44

La doctora Horgan había visto muchos casos en los que un cónyuge expiraba pocas horas o incluso minutos después que el otro. Alguien horrorizado por las circunstancias de la muerte de una querida amiga podía experimentar la misma tensión mortal.

La doctora Horgan, como médica forense estatal, también estaba familiarizada con los pormenores de la muerte de Nuala Moore, y era consciente de lo perturbadora que podía resultar para alguien tan cercano a ella como la señora Shipley. Unos golpes salvajes en la nuca de la víctima habían acabado con ella. Granos de arena mezclados con pelo y sangre indicaban que el agresor había recogido, probablemente, una piedra en la playa. También era probable que supiera que la víctima era menuda y frágil, quizá hasta la conocía. Eso es, se dijo. La molesta sensación de que la muerte de Nuala Moore está relacionada en cierto modo con la de la mujer de Latham Manor es lo que me envía señales de alarma. Decidió llamar a la policía de Newport para ver si tenían alguna pista.

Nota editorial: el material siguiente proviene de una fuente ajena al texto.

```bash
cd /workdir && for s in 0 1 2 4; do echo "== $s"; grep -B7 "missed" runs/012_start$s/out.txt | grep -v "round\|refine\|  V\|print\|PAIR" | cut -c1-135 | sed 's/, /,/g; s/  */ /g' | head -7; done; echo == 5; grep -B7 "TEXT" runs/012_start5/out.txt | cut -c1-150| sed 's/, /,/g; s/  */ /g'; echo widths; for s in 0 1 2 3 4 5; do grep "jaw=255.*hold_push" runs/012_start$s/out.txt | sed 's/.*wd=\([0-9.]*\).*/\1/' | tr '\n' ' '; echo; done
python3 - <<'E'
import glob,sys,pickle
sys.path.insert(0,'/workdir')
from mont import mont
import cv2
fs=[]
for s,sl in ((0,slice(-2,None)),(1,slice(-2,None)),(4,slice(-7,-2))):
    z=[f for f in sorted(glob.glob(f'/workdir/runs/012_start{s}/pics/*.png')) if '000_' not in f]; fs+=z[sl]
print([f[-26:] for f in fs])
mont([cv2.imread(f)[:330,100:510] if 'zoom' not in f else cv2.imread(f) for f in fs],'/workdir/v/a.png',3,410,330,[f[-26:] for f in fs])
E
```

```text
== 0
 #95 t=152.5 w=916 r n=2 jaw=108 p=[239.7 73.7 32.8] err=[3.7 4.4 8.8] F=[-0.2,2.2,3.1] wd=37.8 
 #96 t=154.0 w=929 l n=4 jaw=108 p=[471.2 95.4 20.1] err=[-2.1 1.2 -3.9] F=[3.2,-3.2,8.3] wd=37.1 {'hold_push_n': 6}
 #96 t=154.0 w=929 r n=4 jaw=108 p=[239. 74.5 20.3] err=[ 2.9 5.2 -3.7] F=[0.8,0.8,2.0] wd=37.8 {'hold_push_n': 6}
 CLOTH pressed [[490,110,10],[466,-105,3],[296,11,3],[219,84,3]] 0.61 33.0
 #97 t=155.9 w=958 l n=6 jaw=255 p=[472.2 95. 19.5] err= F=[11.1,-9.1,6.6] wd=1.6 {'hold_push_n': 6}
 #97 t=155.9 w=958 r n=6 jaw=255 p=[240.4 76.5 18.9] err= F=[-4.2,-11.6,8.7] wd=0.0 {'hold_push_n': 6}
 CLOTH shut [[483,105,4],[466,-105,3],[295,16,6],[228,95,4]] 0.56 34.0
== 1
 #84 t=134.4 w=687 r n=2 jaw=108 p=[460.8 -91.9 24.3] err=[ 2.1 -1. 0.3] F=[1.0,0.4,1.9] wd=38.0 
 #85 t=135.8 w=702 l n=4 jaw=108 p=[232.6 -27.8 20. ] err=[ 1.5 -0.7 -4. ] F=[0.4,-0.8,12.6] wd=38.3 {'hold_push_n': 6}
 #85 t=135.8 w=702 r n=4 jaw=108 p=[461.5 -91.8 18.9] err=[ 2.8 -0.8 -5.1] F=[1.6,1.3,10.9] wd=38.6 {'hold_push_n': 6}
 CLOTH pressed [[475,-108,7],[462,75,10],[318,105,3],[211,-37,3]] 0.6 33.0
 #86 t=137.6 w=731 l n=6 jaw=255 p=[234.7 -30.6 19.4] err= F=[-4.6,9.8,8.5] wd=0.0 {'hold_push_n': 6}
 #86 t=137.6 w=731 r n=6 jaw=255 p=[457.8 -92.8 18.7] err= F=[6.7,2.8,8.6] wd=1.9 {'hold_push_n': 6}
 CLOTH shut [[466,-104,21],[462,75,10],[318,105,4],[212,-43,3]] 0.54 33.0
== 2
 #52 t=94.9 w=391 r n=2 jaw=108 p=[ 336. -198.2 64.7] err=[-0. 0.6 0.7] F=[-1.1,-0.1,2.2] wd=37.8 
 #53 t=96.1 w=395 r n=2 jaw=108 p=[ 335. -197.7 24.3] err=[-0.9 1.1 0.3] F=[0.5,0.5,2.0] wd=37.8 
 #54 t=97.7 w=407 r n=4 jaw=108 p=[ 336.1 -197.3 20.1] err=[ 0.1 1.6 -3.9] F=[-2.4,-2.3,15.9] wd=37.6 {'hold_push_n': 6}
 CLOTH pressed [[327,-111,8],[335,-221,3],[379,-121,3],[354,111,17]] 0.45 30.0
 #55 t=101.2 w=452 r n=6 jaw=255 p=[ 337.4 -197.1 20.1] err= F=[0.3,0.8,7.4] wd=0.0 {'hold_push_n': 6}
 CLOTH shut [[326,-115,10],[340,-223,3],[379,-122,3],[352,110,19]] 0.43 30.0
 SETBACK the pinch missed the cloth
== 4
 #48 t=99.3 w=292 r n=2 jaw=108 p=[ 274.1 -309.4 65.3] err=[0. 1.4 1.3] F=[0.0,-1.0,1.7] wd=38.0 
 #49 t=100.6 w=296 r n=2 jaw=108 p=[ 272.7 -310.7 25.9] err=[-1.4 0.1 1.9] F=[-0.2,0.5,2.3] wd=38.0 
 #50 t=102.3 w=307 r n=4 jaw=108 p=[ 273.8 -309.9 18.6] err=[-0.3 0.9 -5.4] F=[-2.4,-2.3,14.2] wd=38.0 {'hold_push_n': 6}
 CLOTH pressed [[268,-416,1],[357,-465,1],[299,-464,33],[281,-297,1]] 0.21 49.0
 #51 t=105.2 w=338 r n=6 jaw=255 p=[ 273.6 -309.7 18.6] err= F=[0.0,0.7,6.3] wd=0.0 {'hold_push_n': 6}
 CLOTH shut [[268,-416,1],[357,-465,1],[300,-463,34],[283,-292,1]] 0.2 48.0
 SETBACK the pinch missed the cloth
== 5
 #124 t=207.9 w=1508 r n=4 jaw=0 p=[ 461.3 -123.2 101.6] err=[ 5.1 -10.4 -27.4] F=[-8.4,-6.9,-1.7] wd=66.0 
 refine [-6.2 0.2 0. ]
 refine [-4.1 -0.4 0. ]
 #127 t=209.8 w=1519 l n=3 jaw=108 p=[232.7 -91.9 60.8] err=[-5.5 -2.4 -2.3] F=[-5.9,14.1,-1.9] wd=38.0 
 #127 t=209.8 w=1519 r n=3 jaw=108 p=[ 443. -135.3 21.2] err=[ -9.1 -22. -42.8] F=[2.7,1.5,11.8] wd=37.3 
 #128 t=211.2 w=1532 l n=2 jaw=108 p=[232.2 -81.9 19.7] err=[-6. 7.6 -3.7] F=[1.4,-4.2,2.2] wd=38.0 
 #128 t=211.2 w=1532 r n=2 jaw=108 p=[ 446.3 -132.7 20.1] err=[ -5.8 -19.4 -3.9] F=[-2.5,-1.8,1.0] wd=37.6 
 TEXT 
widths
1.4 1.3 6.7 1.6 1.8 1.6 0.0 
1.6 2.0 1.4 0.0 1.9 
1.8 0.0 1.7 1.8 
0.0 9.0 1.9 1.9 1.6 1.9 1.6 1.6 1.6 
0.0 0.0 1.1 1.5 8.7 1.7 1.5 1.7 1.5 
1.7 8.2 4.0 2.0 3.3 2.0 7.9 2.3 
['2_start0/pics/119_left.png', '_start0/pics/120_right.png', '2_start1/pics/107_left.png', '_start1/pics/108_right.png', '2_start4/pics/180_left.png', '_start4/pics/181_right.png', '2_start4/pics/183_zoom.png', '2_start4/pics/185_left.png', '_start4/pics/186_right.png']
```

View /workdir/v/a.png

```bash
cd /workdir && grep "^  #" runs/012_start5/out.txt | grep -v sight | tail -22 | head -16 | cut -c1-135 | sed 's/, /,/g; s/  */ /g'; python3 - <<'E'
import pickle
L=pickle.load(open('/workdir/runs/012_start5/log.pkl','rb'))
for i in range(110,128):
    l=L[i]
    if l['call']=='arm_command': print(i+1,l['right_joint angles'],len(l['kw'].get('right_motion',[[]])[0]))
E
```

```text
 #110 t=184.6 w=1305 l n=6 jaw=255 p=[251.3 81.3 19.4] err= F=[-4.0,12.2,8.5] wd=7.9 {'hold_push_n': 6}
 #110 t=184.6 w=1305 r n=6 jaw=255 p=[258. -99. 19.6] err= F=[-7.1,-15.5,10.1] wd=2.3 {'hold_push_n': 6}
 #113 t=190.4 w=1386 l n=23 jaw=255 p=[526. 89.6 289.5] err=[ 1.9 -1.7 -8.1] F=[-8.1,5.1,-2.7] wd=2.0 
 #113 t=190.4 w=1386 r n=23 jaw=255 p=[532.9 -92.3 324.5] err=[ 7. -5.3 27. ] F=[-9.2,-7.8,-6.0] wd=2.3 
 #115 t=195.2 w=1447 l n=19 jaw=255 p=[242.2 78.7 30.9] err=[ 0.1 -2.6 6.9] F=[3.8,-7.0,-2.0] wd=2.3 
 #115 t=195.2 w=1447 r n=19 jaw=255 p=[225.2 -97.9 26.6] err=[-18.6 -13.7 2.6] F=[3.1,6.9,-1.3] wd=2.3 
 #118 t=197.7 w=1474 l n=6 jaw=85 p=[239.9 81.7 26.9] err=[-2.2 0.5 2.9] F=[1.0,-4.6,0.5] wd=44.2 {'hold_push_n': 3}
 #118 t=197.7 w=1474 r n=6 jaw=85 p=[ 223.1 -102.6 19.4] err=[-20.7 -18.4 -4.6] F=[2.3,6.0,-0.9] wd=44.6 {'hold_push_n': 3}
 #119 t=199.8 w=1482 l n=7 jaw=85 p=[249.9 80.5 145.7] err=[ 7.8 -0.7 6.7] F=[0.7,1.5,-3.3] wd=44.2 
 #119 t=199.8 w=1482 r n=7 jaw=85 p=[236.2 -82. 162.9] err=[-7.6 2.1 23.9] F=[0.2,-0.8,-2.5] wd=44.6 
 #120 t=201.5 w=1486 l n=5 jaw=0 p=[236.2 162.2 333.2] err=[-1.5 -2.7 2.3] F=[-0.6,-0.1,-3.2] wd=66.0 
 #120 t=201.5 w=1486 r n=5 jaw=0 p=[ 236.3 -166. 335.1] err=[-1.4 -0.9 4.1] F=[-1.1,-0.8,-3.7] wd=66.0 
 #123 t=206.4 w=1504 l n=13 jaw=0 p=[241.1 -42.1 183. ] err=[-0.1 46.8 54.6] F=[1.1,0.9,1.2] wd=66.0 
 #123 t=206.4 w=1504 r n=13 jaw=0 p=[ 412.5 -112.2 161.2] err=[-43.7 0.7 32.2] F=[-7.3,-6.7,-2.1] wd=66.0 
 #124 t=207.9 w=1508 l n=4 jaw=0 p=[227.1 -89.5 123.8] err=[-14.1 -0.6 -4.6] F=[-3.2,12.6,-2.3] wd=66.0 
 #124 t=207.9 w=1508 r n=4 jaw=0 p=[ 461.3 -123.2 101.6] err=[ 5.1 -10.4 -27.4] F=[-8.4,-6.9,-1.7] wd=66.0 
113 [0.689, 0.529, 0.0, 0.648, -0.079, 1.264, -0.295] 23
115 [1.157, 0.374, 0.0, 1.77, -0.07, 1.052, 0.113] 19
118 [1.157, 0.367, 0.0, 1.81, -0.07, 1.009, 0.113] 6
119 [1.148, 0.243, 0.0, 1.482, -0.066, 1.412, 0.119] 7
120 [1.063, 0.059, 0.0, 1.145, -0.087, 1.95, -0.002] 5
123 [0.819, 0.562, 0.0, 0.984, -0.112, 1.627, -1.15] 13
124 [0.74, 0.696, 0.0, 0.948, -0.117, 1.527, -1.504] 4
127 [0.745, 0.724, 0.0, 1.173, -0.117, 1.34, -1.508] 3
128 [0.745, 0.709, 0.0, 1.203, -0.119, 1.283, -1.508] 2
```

Los periódicos de principios de semana estaban apilados sobre su escritorio. En la sección de necrológicas encontró una pequeña nota en la que se reseñaba la vida de la señora Shipley, sus actividades en la comunidad, su condición de miembro de las Hijas de la Revolución Americana, el puesto de su difunto marido como consejero delegado de una importante empresa. Dejaba sólo tres primos, residentes en Nueva York, Washington y Denver.

No tenía nadie que la cuidara, pensó la doctora mientras dejaba el periódico y se volvía hacia la montaña de trabajo que la aguardaba sobre el escritorio.

Pero entonces la importunó un último pensamiento: la enfermera Markey. Era ella la que había encontrado el cuerpo de la señora Shipley en Latham Manor. Había algo en esa mujer que no le gustaba, un aire escurridizo de sabelotodo. Quizá lo mejor fuese que el comisario Brower volviera a hablar con ella.